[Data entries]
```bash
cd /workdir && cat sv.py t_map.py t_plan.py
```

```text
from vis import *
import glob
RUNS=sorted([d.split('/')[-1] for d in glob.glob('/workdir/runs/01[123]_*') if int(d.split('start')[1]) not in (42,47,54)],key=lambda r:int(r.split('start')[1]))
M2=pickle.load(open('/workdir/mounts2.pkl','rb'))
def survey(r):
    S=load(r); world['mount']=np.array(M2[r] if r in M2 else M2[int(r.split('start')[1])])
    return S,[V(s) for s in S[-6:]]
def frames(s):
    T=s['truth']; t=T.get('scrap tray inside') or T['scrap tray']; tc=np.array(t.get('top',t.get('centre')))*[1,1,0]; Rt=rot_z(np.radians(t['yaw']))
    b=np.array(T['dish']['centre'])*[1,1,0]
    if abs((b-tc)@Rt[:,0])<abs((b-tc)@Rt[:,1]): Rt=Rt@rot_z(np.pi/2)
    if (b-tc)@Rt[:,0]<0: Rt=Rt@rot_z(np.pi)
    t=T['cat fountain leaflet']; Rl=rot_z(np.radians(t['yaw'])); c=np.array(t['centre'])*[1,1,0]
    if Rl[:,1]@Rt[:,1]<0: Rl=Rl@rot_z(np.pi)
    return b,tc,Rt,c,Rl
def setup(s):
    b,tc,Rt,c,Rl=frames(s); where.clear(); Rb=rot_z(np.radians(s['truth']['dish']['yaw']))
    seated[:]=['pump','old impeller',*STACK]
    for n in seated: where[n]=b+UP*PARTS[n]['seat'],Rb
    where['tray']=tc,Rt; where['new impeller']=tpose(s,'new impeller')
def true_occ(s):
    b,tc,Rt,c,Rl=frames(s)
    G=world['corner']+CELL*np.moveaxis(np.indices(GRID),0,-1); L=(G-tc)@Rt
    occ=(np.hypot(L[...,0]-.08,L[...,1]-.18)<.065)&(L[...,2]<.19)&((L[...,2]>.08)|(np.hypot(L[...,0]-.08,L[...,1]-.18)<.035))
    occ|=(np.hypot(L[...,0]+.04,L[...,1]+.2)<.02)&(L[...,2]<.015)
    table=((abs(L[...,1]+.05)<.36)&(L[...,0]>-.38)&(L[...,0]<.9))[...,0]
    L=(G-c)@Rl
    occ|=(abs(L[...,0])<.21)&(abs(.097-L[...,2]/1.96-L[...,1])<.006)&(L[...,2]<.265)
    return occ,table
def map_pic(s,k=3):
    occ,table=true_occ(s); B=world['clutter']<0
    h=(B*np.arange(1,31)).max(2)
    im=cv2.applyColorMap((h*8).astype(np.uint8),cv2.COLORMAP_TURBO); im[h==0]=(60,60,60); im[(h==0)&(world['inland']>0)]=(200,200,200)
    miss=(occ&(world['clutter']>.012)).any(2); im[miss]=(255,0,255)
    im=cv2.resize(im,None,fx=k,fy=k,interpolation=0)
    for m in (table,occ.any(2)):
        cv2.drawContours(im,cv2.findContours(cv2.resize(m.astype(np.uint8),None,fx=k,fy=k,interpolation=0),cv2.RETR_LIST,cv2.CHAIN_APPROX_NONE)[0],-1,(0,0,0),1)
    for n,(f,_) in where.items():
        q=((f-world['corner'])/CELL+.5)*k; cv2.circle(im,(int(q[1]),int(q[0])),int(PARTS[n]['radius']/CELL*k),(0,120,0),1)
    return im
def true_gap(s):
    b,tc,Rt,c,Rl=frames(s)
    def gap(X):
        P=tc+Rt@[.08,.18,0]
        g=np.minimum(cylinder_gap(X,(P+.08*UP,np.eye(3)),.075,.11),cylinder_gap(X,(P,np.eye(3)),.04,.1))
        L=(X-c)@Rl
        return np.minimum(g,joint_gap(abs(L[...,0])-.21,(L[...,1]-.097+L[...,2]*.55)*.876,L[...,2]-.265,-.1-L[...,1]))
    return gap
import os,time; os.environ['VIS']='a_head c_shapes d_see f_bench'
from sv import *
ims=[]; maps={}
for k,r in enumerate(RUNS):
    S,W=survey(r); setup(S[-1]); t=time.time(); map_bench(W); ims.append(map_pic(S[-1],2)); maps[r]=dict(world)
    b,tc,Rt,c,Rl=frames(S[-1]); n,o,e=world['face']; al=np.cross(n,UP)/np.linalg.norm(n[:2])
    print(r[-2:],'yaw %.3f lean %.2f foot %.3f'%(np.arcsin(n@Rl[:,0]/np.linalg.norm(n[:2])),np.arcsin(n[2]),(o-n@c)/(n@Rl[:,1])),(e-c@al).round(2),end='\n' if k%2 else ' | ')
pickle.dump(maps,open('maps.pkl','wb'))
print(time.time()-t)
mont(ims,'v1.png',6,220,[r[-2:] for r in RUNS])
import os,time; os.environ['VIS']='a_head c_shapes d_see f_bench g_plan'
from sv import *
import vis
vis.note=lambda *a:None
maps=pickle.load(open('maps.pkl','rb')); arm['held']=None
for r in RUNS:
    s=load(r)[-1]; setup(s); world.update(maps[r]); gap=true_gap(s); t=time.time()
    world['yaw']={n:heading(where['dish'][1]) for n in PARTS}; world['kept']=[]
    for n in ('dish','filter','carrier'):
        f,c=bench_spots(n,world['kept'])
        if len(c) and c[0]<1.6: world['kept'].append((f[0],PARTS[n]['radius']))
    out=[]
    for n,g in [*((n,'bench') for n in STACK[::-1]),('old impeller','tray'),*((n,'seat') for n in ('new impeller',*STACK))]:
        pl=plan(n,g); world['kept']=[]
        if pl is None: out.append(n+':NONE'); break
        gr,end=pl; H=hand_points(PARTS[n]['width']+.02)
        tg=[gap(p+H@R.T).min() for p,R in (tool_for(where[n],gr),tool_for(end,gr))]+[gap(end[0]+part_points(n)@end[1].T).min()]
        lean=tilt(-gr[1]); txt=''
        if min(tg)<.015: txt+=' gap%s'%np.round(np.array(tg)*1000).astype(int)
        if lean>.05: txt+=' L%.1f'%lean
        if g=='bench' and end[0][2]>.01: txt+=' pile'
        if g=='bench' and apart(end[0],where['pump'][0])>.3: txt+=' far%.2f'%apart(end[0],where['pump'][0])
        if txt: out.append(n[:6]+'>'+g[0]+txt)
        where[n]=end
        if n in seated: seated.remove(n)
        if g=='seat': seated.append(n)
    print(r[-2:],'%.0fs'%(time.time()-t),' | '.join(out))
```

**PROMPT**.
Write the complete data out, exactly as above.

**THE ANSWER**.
```bash
cd /workdir && cat sv.py t_map.py t_plan.py
```

```text
from vis import *
import glob
RUNS=sorted([d.split('/')[-1] for d in glob.glob('/workdir/runs/01[123]_*') if int(d.split('start')[1]) not in (42,47,54)],key=lambda r:int(r.split('start')[1]))
M2=pickle.load(open('/workdir/mounts2.pkl','rb'))
def survey(r):
    S=load(r); world['mount']=np.array(M2[r] if r in M2 else M2[int(r.split('start')[1])])
    return S,[V(s) for s in S[-6:]]
def frames(s):
    T=s['truth']; t=T.get('scrap tray inside') or T['scrap tray']; tc=np.array(t.get('top',t.get('centre')))*[1,1,0]; Rt=rot_z(np.radians(t['yaw']))
    b=np.array(T['dish']['centre'])*[1,1,0]
    if abs((b-tc)@Rt[:,0])<abs((b-tc)@Rt[:,1]): Rt=Rt@rot_z(np.pi/2)
    if (b-tc)@Rt[:,0]<0: Rt=Rt@rot_z(np.pi)
    t=T['cat fountain leaflet']; Rl=rot_z(np.radians(t['yaw'])); c=np.array(t['centre'])*[1,1,0]
    if Rl[:,1]@Rt[:,1]<0: Rl=Rl@rot_z(np.pi)
    return b,tc,Rt,c,Rl
def setup(s):
    b,tc,Rt,c,Rl=frames(s); where.clear(); Rb=rot_z(np.radians(s['truth']['dish']['yaw']))
    seated[:]=['pump','old impeller',*STACK]
    for n in seated: where[n]=b+UP*PARTS[n]['seat'],Rb
    where['tray']=tc,Rt; where['new impeller']=tpose(s,'new impeller')
def true_occ(s):
    b,tc,Rt,c,Rl=frames(s)
    G=world['corner']+CELL*np.moveaxis(np.indices(GRID),0,-1); L=(G-tc)@Rt
    occ=(np.hypot(L[...,0]-.08,L[...,1]-.18)<.065)&(L[...,2]<.19)&((L[...,2]>.08)|(np.hypot(L[...,0]-.08,L[...,1]-.18)<.035))
    occ|=(np.hypot(L[...,0]+.04,L[...,1]+.2)<.02)&(L[...,2]<.015)
    table=((abs(L[...,1]+.05)<.36)&(L[...,0]>-.38)&(L[...,0]<.9))[...,0]
    L=(G-c)@Rl
    occ|=(abs(L[...,0])<.21)&(abs(.097-L[...,2]/1.96-L[...,1])<.006)&(L[...,2]<.265)
    return occ,table
def map_pic(s,k=3):
    occ,table=true_occ(s); B=world['clutter']<0
    h=(B*np.arange(1,31)).max(2)
    im=cv2.applyColorMap((h*8).astype(np.uint8),cv2.COLORMAP_TURBO); im[h==0]=(60,60,60); im[(h==0)&(world['inland']>0)]=(200,200,200)
    miss=(occ&(world['clutter']>.012)).any(2); im[miss]=(255,0,255)
    im=cv2.resize(im,None,fx=k,fy=k,interpolation=0)
    for m in (table,occ.any(2)):
        cv2.drawContours(im,cv2.findContours(cv2.resize(m.astype(np.uint8),None,fx=k,fy=k,interpolation=0),cv2.RETR_LIST,cv2.CHAIN_APPROX_NONE)[0],-1,(0,0,0),1)
    for n,(f,_) in where.items():
        q=((f-world['corner'])/CELL+.5)*k; cv2.circle(im,(int(q[1]),int(q[0])),int(PARTS[n]['radius']/CELL*k),(0,120,0),1)
    return im
def true_gap(s):
    b,tc,Rt,c,Rl=frames(s)
    def gap(X):
        P=tc+Rt@[.08,.18,0]
        g=np.minimum(cylinder_gap(X,(P+.08*UP,np.eye(3)),.075,.11),cylinder_gap(X,(P,np.eye(3)),.04,.1))
        L=(X-c)@Rl
        return np.minimum(g,joint_gap(abs(L[...,0])-.21,(L[...,1]-.097+L[...,2]*.55)*.876,L[...,2]-.265,-.1-L[...,1]))
    return gap
import os,time; os.environ['VIS']='a_head c_shapes d_see f_bench'
from sv import *
ims=[]; maps={}
for k,r in enumerate(RUNS):
    S,W=survey(r); setup(S[-1]); t=time.time(); map_bench(W); ims.append(map_pic(S[-1],2)); maps[r]=dict(world)
    b,tc,Rt,c,Rl=frames(S[-1]); n,o,e=world['face']; al=np.cross(n,UP)/np.linalg.norm(n[:2])
    print(r[-2:],'yaw %.3f lean %.2f foot %.3f'%(np.arcsin(n@Rl[:,0]/np.linalg.norm(n[:2])),np.arcsin(n[2]),(o-n@c)/(n@Rl[:,1])),(e-c@al).round(2),end='\n' if k%2 else ' | ')
pickle.dump(maps,open('maps.pkl','wb'))
print(time.time()-t)
mont(ims,'v1.png',6,220,[r[-2:] for r in RUNS])
import os,time; os.environ['VIS']='a_head c_shapes d_see f_bench g_plan'
from sv import *
import vis
vis.note=lambda *a:None
maps=pickle.load(open('maps.pkl','rb')); arm['held']=None
for r in RUNS:
    s=load(r)[-1]; setup(s); world.update(maps[r]); gap=true_gap(s); t=time.time()
    world['yaw']={n:heading(where['dish'][1]) for n in PARTS}; world['kept']=[]
    for n in ('dish','filter','carrier'):
        f,c=bench_spots(n,world['kept'])
        if len(c) and c[0]<1.6: world['kept'].append((f[0],PARTS[n]['radius']))
    out=[]
    for n,g in [*((n,'bench') for n in STACK[::-1]),('old impeller','tray'),*((n,'seat') for n in ('new impeller',*STACK))]:
        pl=plan(n,g); world['kept']=[]
        if pl is None: out.append(n+':NONE'); break
        gr,end=pl; H=hand_points(PARTS[n]['width']+.02)
        tg=[gap(p+H@R.T).min() for p,R in (tool_for(where[n],gr),tool_for(end,gr))]+[gap(end[0]+part_points(n)@end[1].T).min()]
        lean=tilt(-gr[1]); txt=''
        if min(tg)<.015: txt+=' gap%s'%np.round(np.array(tg)*1000).astype(int)
        if lean>.05: txt+=' L%.1f'%lean
        if g=='bench' and end[0][2]>.01: txt+=' pile'
        if g=='bench' and apart(end[0],where['pump'][0])>.3: txt+=' far%.2f'%apart(end[0],where['pump'][0])
        if txt: out.append(n[:6]+'>'+g[0]+txt)
        where[n]=end
        if n in seated: seated.remove(n)
        if g=='seat': seated.append(n)
    print(r[-2:],'%.0fs'%(time.time()-t),' | '.join(out))
```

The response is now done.